VIII. Evaluasi pascabedah

A. Pasca Appendiktomi :

Umumnya kondisi pasien baik dan cepat pulih dari stress pembedahan dan pembiusan sehingga tidak membutuhkan pengenolaan dan perawatan pascabedah.

B. Pasca laparotomi :

1. Pemberian infus diteruskan sampai dehidrasi dan fungsi usus baik, sesuai dengan kebutuhan cairan dengan komposisi untuk replesemen cairan, elektrolit dan nutrisi.

2. Antibiotik diberikan sampai 10 hari pasca bedah

3. Pemasangan NGT diteruskan sampai produksi berkurang dan fungsi usus telah pulih kembali, pascabedah laparotomi oleh karena peritonitis umum biasanya fungsi usus akan berkurang selama beberapa hari bahkan sampai beberapa minggu.

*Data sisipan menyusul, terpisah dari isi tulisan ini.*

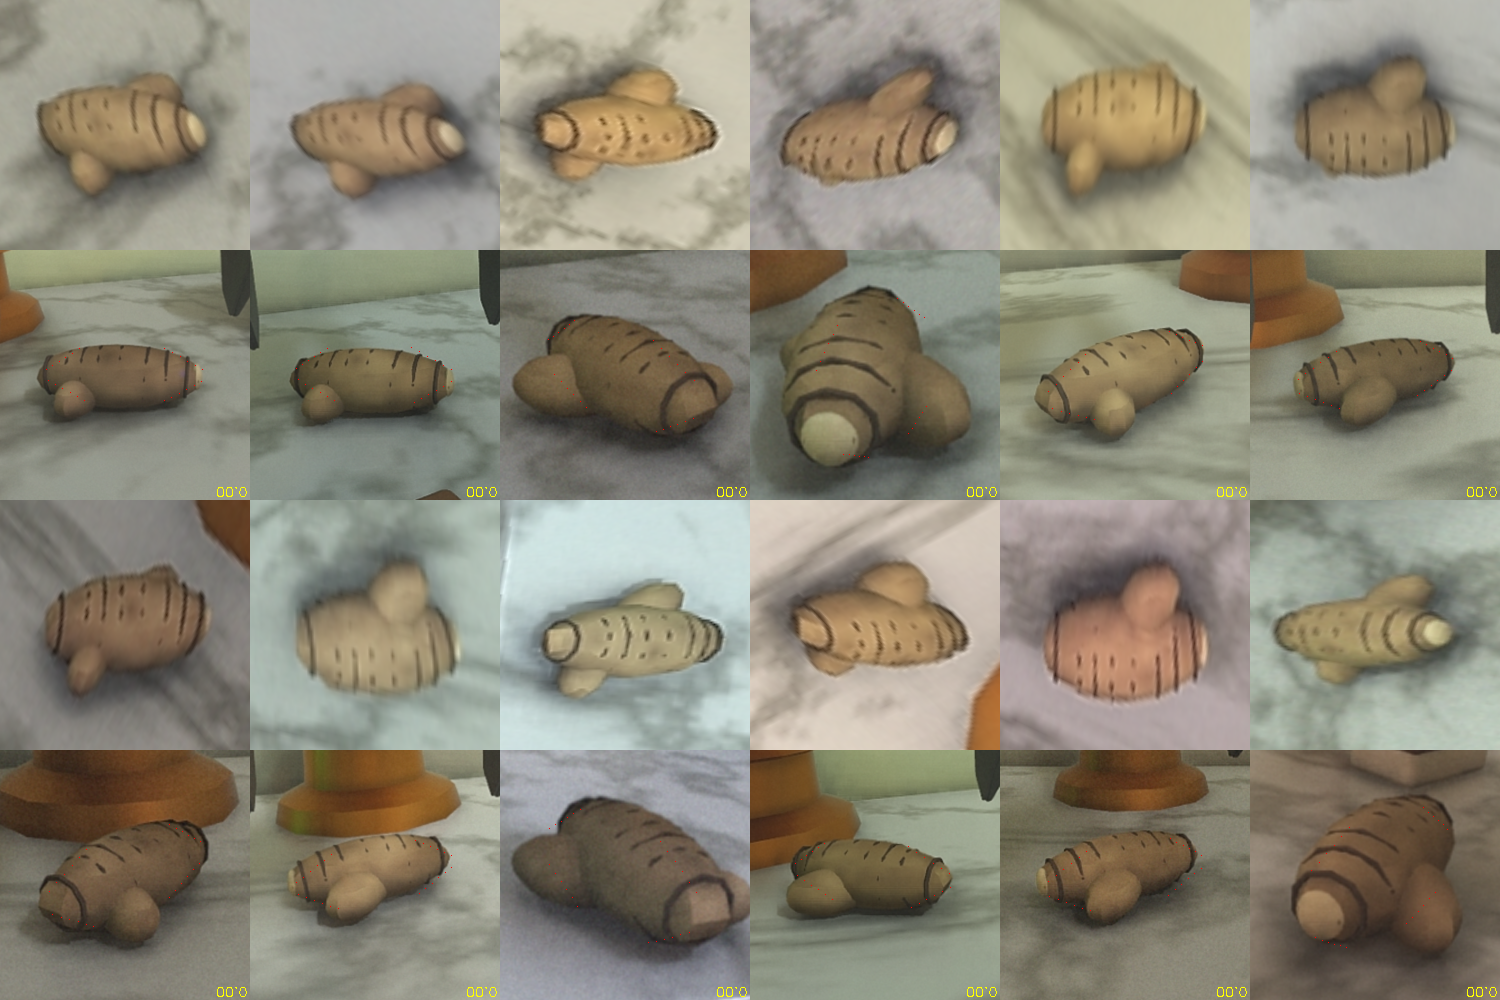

4. Perawatan luka operasi dilakukan secara intensif dengan memberikan antiseptik lokal dan evaluasi terjadinya infeksi luka operasi.

5. Pemeriksaan rektum sebaiknya dikerjakan karena sering terjadi sisa abses didaerah rongga pelvis.

IX. Komplikasi

A. Pembentukan abses intra peritoneal sehingga menibulkan gangguan fungsi usus berkepanjangan disertai demam dan leukositosis serta shift to left pada pemeriksaan darah.

B. Obstruksi intestinalis akibat adesi dan keradangan terutama pada pascabedah appendisitis dengan segala manifestasi klinisnya.